Упадок душевных сил чувствовал и сам художник.

Его преследовал мучительный, страдальческий образ Наташи, ее огромные, печальные глаза, полные почти неестественной, страдальческой красоты. Написав ряд незначительных вещей «для денег», он работал теперь по памяти над ее портретом, но не хотел его ни выставлять, ни показывать кому-либо: писал «для себя», упивался собственными страданиями.

На холсте ее лицо и головку он оставил едва очерченными, чуть коснувшись кистью, но всю силу мастерства и вдохновения вложил в изображение глаз. Эти глаза все еще оставались загадкой для него: их сложное и таинственно-глубокое выражение непонятно было ему; с полотна смотрел «нездешний» печальный взор, «не от мира сего». Казалось, что глаза смотрят не с портрета, а откуда-то из неведомо далекой страны. С каждым сеансом он усложнял их выражение, добиваясь понять и выразить все, что в них было загадочного и столько лет непонятного для него.
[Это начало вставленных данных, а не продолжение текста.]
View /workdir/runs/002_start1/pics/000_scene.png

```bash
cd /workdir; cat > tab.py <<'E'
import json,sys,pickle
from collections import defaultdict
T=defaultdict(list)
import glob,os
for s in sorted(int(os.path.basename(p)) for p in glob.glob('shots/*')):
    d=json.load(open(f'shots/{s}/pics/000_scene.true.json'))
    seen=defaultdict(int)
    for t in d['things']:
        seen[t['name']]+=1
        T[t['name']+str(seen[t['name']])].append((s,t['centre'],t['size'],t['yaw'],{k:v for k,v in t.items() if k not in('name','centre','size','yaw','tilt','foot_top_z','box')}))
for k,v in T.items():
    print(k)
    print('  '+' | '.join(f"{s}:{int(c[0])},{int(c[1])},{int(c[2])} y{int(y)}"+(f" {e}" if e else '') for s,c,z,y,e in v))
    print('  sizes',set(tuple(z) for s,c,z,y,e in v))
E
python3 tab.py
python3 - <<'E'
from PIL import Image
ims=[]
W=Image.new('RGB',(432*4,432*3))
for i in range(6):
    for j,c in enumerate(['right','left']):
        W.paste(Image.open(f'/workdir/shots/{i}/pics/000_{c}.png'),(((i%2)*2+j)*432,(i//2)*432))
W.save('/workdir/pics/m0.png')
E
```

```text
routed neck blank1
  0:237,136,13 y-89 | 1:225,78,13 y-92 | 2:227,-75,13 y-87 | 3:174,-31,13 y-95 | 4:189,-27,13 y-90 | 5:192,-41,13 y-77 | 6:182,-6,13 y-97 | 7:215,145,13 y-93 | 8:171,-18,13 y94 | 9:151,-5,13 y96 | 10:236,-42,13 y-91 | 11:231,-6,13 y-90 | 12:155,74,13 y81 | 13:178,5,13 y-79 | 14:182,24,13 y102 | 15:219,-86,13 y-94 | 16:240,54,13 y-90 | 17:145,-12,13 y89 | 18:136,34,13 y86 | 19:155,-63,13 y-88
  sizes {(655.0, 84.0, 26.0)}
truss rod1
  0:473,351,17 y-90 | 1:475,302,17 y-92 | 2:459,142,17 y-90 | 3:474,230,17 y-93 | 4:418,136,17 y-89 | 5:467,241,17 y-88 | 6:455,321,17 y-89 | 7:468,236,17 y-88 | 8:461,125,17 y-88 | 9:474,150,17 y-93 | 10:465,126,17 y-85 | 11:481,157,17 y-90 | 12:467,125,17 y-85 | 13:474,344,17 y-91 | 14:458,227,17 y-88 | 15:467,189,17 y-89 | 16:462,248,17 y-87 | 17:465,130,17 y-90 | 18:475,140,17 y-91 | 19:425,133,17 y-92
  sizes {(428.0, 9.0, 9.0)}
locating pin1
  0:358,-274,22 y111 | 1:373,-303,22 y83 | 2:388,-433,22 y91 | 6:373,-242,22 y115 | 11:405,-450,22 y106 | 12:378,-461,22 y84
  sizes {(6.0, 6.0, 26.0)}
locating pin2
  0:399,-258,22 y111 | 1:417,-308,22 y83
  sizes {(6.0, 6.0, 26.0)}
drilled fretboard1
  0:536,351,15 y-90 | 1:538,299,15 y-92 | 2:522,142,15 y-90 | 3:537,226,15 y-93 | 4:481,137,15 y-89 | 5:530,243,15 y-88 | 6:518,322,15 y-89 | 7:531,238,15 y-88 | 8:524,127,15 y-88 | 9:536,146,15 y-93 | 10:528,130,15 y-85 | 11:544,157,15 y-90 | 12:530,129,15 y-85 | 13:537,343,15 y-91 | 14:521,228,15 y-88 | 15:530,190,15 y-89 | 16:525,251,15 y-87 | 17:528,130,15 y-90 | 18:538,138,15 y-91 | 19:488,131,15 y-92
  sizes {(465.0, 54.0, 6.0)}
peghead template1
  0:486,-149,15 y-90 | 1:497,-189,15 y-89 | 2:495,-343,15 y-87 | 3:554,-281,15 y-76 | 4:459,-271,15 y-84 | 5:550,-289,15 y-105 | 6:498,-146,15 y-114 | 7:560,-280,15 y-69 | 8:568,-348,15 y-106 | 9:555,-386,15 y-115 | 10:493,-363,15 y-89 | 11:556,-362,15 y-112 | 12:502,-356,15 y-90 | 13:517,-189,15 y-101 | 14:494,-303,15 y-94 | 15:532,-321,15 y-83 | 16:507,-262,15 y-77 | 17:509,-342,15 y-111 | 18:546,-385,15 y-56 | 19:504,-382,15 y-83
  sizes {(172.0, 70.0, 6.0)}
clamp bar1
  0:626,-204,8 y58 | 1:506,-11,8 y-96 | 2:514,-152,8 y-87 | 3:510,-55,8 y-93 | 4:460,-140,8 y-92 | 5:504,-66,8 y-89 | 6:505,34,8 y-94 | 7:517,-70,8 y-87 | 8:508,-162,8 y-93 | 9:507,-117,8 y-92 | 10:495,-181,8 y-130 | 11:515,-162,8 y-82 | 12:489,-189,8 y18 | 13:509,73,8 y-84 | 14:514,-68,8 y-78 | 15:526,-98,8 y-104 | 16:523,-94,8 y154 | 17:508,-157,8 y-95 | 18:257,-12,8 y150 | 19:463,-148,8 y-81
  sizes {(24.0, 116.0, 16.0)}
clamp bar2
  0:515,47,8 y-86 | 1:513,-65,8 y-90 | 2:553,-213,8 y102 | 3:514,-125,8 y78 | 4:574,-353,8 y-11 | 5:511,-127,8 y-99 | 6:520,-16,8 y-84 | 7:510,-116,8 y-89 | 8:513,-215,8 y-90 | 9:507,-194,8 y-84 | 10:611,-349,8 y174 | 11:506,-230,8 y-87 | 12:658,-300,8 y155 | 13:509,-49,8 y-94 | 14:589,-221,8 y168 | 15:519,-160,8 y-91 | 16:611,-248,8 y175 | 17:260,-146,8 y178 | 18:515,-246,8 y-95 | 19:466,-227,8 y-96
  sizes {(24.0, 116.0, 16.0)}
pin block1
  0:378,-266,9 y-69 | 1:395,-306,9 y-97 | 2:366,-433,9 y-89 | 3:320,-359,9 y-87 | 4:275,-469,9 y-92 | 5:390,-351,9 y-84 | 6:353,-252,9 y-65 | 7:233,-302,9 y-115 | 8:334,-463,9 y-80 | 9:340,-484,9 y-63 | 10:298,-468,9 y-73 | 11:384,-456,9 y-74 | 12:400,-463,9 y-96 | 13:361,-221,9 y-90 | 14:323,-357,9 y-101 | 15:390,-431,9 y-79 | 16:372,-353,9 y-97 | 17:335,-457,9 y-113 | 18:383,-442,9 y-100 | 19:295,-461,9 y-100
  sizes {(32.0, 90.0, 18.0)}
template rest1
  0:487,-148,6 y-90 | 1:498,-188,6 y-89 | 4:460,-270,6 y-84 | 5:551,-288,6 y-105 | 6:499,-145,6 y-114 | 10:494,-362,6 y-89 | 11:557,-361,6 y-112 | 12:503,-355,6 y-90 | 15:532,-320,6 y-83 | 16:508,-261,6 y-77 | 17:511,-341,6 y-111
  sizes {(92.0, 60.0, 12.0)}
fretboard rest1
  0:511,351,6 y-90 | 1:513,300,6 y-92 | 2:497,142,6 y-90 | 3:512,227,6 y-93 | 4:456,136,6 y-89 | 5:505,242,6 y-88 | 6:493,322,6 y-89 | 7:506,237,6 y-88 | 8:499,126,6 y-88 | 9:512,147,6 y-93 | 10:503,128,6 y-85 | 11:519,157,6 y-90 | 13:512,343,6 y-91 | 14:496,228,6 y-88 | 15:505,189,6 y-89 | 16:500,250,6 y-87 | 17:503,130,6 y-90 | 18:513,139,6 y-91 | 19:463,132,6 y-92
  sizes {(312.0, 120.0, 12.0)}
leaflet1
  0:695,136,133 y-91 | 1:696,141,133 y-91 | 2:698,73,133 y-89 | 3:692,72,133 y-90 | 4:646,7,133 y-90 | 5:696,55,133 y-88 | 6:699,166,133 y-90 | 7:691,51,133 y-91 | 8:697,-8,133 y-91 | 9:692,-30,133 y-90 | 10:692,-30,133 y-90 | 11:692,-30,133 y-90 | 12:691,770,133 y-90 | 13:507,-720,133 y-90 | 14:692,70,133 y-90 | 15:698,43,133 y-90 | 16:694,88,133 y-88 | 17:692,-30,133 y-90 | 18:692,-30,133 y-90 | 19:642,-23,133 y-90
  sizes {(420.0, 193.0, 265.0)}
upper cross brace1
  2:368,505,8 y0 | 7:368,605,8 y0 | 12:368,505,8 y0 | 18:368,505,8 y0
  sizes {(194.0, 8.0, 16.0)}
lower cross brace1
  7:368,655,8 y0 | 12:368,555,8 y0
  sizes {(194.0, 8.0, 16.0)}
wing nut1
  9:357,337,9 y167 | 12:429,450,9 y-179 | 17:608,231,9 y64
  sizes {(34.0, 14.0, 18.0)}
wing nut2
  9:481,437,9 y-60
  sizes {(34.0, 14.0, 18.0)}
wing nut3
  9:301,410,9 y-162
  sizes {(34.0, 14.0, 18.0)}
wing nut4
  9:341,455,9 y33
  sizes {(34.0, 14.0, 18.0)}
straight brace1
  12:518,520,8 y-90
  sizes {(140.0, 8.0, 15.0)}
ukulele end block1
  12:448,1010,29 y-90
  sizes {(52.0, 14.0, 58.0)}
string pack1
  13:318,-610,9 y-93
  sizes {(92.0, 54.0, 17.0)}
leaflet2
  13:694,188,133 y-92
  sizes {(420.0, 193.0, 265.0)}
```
Часами стоял он перед мольбертом в запертой на ключ мастерской и мучительно смотрел в созданные им необыкновенной красоты и силы глаза. Он сам не знал, что они выражают и чего с таким упорством доискивается в них.

Но не мог угадать художник самого главного и простого, таинственной пеленой лежавшего на этих прекрасных глазах, не мог найти даже названия неуловимому их свойству и часто, в отчаяньи склонившись на колени перед своим незаконченным и им самим не разгаданным созданием, терзался и плакал.